4.2. Network Pharmacology Analysis

The TCMSP database (https://old.tcmsp-e.com/tcmsp.php, accessed on 10 July 2023), the ETCM database (http://www.tcmip.cn/ETCM/index.php, accessed on 12 July 2023), and the ITCM database (http://itcm.biotcm.net, accessed on 12 July 2023) were utilized to predict all targets associated with the main compounds identified by mass spectrometry. SwissTargetPrediction (http://www.swisstargetprediction.ch/result.php, accessed on 15 July 2023) was employed to predict the compounds that lacked target information, with a focus on targets with a confidence level of 0.8 or higher. These targets were then standardized into gene names, using the UniProt database (https://www.uniprot.org/, accessed on 20 July 2023). Ultimately, the prediction results from all these databases were compiled and organized.

The DisGeNET database (https://www.disgenet.org/, accessed on 10 September 2023), the OMIM database (https://www.omim.org/, accessed on 10 September 2023), and the GeneCards database (https://www.genecards.org/, accessed on 10 September 2023) were accessed to screen targets related to “arthritis”. Subsequently, the data obtained from these sources were merged and converted into standard gene names in Uniprot.

The online tool Venny 2.1 (https://bioinngp.cnb.csic.es/tools/venny/index.html, accessed on 15 September 2023) was employed to intersect the disease targets with the drug targets to identify the possible targets of CF against RA.

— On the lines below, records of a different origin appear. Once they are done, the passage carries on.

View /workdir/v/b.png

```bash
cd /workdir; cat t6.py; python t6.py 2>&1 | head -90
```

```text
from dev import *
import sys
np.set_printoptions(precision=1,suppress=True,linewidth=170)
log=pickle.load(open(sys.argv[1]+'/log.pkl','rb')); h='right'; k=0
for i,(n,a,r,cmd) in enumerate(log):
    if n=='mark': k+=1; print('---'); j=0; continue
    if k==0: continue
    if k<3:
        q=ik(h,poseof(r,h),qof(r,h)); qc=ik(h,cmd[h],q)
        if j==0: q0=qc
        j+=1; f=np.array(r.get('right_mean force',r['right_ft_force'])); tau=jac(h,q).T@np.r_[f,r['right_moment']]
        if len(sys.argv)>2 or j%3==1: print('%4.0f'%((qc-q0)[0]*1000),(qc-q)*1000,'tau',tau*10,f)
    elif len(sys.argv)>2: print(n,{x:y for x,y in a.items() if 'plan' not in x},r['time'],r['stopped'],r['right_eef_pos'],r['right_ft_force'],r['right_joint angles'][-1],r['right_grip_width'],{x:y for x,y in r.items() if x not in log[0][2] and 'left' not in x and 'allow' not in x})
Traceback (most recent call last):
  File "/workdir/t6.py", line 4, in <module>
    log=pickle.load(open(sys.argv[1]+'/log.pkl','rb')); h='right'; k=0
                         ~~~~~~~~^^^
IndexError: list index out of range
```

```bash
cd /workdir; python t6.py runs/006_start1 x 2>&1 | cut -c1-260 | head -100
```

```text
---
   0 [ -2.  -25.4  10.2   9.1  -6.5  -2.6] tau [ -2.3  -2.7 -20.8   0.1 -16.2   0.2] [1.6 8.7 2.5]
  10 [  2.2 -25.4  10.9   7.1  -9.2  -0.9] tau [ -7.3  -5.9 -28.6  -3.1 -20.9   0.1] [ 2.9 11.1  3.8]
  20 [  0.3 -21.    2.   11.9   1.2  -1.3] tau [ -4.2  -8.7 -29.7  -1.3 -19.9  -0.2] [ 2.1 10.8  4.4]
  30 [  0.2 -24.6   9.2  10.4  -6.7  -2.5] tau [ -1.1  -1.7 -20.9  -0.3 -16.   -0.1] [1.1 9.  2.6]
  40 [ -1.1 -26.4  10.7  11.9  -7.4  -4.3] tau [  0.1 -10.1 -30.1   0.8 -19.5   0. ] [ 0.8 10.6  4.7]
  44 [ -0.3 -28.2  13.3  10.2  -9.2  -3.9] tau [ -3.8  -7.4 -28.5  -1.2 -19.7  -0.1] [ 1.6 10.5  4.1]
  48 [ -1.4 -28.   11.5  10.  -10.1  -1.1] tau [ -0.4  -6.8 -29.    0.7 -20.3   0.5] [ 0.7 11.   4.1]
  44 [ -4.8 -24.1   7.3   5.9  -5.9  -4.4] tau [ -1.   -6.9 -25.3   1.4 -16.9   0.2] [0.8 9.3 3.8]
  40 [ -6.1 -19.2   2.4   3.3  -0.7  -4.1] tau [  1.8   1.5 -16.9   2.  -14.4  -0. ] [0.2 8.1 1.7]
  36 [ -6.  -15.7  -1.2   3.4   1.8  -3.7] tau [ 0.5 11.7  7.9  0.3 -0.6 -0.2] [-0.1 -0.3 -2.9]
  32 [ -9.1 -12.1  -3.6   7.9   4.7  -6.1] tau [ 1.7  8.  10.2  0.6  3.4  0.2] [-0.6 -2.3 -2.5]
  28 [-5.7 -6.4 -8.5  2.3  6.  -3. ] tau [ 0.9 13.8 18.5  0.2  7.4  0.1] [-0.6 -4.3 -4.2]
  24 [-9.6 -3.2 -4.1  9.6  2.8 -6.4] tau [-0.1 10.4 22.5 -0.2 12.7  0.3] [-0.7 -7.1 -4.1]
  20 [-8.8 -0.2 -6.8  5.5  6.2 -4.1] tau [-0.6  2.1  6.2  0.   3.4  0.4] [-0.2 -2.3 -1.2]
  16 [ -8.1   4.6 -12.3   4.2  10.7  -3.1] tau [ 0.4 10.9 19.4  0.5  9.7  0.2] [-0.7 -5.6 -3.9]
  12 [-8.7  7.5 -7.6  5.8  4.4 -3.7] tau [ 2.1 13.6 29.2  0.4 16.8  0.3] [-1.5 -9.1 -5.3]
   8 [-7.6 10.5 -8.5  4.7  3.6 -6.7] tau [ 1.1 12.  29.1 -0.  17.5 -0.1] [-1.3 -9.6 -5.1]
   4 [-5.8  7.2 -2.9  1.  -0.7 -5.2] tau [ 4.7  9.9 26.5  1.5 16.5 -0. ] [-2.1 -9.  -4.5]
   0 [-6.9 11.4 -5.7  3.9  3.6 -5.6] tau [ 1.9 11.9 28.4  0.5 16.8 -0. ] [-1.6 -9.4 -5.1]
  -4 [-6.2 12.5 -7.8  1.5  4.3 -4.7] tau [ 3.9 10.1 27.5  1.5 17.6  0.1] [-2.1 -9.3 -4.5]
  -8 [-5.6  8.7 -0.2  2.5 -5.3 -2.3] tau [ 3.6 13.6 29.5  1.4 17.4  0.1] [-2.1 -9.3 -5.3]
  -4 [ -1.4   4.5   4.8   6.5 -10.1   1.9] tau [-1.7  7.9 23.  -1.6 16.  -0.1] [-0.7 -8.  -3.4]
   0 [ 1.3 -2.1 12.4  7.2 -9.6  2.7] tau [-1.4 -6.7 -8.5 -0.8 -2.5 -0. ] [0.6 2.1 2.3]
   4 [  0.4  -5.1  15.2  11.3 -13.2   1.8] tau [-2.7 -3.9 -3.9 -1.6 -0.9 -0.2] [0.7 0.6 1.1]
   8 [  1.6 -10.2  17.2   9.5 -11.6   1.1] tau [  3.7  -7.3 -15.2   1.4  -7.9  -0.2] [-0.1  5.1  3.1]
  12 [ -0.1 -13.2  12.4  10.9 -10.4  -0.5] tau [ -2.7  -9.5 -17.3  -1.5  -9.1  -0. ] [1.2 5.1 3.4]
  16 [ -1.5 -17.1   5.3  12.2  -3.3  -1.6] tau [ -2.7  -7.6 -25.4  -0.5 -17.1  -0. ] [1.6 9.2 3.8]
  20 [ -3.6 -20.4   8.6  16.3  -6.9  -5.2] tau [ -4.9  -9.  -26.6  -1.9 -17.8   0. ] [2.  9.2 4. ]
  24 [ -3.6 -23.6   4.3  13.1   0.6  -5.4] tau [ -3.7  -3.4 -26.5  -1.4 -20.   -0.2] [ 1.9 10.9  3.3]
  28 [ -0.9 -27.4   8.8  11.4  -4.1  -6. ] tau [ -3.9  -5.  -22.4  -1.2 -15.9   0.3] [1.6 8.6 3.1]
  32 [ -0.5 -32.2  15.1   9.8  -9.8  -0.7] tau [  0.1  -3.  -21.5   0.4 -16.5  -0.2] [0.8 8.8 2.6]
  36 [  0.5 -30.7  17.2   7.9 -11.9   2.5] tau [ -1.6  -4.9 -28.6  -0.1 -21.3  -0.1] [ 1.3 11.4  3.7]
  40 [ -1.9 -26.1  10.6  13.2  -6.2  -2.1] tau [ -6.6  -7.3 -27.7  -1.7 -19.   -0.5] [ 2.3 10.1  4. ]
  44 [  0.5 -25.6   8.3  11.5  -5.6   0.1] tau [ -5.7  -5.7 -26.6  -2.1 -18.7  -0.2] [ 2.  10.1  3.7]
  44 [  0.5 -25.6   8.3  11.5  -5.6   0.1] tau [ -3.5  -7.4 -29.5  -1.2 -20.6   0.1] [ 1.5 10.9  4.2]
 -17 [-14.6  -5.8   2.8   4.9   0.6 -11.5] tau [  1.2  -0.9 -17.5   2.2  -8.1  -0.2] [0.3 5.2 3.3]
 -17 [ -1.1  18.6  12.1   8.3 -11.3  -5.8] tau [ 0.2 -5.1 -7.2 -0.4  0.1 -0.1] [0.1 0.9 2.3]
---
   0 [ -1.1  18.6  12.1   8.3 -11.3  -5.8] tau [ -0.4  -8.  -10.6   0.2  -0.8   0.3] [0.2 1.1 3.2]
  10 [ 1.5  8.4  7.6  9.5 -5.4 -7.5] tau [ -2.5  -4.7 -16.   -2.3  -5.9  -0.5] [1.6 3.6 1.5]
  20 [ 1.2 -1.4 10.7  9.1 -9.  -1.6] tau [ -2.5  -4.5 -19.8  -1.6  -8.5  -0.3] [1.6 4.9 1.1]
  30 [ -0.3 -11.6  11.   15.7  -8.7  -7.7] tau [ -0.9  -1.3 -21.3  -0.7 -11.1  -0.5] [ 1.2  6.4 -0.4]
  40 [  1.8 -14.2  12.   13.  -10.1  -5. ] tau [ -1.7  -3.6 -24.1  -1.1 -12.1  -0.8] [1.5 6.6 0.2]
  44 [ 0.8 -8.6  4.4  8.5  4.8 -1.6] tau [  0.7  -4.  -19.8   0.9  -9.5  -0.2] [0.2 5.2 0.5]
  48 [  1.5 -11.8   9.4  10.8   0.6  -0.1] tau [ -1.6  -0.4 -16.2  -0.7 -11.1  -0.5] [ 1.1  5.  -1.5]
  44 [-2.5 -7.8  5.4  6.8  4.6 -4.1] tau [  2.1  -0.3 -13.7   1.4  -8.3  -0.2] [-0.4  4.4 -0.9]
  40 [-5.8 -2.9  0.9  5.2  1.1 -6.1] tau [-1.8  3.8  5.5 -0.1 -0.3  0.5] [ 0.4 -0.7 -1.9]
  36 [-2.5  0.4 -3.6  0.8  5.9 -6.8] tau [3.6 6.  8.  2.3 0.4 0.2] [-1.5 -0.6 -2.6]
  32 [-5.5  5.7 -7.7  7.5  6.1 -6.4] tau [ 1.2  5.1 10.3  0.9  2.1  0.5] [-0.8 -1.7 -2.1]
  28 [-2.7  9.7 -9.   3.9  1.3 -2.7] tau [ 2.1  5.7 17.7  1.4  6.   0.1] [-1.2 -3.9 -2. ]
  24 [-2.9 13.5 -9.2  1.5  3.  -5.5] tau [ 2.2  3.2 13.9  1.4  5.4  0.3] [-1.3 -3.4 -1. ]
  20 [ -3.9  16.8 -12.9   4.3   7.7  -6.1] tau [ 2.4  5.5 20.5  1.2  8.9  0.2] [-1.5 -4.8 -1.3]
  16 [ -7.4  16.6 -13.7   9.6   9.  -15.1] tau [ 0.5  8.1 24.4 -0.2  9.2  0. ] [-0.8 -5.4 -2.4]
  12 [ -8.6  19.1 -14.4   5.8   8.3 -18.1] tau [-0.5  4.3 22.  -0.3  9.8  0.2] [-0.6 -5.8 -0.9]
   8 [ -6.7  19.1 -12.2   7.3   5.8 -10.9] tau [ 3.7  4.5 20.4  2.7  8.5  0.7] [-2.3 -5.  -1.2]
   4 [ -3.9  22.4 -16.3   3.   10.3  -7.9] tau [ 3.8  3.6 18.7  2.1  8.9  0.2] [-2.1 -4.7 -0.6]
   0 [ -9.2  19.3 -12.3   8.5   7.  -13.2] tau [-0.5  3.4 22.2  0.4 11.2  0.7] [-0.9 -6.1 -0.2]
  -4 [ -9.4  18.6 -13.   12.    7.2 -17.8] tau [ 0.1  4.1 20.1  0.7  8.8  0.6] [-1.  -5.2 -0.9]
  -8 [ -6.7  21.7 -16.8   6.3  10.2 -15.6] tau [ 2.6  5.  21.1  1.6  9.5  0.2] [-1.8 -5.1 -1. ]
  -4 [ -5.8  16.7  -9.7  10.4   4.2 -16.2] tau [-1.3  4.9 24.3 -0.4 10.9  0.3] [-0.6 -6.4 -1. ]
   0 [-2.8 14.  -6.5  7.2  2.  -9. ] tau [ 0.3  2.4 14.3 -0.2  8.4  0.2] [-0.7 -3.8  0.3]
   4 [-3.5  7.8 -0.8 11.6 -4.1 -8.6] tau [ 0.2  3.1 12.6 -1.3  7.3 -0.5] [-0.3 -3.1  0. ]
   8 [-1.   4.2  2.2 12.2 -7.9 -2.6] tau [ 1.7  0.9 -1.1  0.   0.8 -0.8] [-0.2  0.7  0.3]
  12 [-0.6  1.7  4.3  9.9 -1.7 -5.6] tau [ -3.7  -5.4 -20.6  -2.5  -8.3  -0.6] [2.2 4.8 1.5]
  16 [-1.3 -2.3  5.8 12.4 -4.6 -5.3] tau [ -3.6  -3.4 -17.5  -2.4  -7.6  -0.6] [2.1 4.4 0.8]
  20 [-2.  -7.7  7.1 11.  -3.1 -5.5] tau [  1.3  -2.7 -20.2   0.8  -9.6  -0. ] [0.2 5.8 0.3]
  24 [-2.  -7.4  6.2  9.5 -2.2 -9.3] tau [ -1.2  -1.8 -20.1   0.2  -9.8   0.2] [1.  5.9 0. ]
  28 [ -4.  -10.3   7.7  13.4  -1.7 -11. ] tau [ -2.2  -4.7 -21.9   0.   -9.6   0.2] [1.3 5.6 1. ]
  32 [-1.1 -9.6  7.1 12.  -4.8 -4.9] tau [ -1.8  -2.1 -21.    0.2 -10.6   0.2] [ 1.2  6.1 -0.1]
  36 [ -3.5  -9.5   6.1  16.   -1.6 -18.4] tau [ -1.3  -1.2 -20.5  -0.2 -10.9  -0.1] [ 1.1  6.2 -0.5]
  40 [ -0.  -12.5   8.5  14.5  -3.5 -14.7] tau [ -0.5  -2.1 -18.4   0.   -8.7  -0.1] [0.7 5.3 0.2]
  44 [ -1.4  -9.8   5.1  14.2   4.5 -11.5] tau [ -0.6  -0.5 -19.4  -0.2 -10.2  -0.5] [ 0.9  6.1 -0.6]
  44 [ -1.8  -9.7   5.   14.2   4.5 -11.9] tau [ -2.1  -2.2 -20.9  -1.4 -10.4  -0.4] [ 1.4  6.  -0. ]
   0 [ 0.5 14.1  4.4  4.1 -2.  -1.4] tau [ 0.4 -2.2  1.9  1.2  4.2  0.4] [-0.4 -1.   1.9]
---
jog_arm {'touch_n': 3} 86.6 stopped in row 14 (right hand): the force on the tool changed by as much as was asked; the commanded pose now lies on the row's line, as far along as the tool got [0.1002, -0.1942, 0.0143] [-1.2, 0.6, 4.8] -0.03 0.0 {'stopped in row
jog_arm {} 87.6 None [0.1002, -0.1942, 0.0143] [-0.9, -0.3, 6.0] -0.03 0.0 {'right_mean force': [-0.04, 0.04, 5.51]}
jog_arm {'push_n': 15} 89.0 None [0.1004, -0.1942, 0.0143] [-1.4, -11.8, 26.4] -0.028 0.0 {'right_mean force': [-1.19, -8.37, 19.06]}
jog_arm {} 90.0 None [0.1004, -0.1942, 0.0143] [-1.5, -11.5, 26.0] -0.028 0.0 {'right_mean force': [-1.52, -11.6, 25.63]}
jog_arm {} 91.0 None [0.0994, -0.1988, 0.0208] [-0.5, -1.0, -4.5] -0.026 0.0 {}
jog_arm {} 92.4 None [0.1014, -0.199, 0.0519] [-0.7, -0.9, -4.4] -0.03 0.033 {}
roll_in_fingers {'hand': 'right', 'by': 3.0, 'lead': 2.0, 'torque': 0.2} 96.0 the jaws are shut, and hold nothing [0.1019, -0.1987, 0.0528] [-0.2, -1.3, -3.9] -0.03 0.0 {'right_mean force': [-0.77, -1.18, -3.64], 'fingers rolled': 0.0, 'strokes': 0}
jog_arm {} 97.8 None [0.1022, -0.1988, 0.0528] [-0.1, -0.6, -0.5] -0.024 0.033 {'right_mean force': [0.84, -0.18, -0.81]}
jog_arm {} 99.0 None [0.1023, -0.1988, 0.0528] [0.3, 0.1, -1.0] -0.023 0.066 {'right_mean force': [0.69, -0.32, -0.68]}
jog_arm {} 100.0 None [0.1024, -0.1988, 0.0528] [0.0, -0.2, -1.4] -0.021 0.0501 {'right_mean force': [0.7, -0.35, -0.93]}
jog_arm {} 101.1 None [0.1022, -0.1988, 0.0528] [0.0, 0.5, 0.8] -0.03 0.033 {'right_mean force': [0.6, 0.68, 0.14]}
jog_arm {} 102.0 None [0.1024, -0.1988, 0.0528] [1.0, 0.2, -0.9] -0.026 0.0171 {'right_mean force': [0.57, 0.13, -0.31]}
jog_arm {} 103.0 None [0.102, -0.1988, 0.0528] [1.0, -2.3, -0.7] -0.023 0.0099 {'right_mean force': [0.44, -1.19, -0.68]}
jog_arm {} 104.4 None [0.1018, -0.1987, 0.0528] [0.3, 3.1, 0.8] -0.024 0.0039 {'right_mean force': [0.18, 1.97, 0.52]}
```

The STRING database (https://cn.string-db.org, accessed on 25 September 2023) was used to analyze the CF and RA targets that overlapped. The organism was set to Homo sapiens and the minimum required interaction score was >0.7. Cytoscape 3.7.1 software was used for network topology analysis. Subsequently, the core compounds within this network were analyzed using the CytoNCA 2.1.6 plugin in Cytoscape.

STRING was used to perform KEGG pathway enrichment analysis. We prioritized pathways based on their FDR, from lowest to highest. Among the top 30 pathways, 9 pathways that were related to inflammation were selected for primary analysis. The targets within these 9 inflammation-related pathways, which are directly involved in treating RA, were designated as the primary targets. They were imported into Cytoscape for the construction of the CPS network. Core targets were screened through the CytoNCA plugin for Cytoscape. The DisGeNET database was used to collect targets related to RA. These targets were imported into STRING to construct an RA-related gene network, which was analyzed using the CytoNCA 2.1.6 plugin in Cytoscape. The core targets were screened and ranked based on their degree value to confirm their importance in the pathogenesis of diseases.

The predicted targets were analyzed for GO enrichment using R 4.4.4 software (https://www.r-project.org, accessed on 28 September 2023). ClusterProfiler, GOplot, and Pathview are the major visualization packages included in the R package.

Molecular docking was conducted to validate the interaction between core compounds and their corresponding targets. As a positive control, the known inhibitors of the targets of interest were also selected to perform molecular docking. The SDF format files of the core compounds were downloaded from the PubChem database (https://pubchem.ncbi.nlm.nih.gov, accessed on 10 December 2023) and converted into MOL2 format files. The PDB structure files of the target proteins were acquired from the RCSB PDB database (https://www.rcsb.org, accessed on 11 December 2023). These targets were prepared by removing water molecules and adding hydrogen atoms using AutoDock Tools 1.5.7. Molecular docking simulations were performed with AutoDock Vina 1.2.3, and the results were visualized using PyMOL 2.5.7 software.